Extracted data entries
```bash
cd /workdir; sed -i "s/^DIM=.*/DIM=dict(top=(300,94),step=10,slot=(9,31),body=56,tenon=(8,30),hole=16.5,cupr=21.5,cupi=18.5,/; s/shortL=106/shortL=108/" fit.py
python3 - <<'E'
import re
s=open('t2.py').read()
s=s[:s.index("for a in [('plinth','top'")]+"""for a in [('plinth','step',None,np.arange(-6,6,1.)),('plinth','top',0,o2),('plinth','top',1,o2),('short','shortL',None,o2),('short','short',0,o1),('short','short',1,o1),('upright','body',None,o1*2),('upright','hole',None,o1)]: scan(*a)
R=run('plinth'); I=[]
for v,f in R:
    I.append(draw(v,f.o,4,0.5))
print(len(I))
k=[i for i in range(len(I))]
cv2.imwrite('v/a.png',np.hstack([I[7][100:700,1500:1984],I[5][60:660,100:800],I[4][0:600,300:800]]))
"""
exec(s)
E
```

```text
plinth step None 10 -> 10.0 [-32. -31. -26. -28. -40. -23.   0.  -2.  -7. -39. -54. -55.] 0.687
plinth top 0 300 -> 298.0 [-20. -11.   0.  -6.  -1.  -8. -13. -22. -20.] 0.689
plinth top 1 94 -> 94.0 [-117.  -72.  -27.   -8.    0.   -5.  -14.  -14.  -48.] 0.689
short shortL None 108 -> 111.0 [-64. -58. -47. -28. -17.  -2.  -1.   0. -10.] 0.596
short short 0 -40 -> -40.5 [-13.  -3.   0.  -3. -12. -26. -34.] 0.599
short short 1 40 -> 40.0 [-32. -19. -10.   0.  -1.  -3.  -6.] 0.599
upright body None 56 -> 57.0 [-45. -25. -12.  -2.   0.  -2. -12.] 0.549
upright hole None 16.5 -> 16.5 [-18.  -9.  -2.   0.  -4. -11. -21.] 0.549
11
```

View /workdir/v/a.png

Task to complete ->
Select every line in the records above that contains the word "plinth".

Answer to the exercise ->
s=s[:s.index("for a in [('plinth','top'")]+"""for a in [('plinth','step',None,np.arange(-6,6,1.)),('plinth','top',0,o2),('plinth','top',1,o2),('short','shortL',None,o2),('short','short',0,o1),('short','short',1,o1),('upright','body',None,o1*2),('upright','hole',None,o1)]: scan(*a)
R=run('plinth'); I=[]
plinth step None 10 -> 10.0 [-32. -31. -26. -28. -40. -23.   0.  -2.  -7. -39. -54. -55.] 0.687
plinth top 0 300 -> 298.0 [-20. -11.   0.  -6.  -1.  -8. -13. -22. -20.] 0.689
plinth top 1 94 -> 94.0 [-117.  -72.  -27.   -8.    0.   -5.  -14.  -14.  -48.] 0.689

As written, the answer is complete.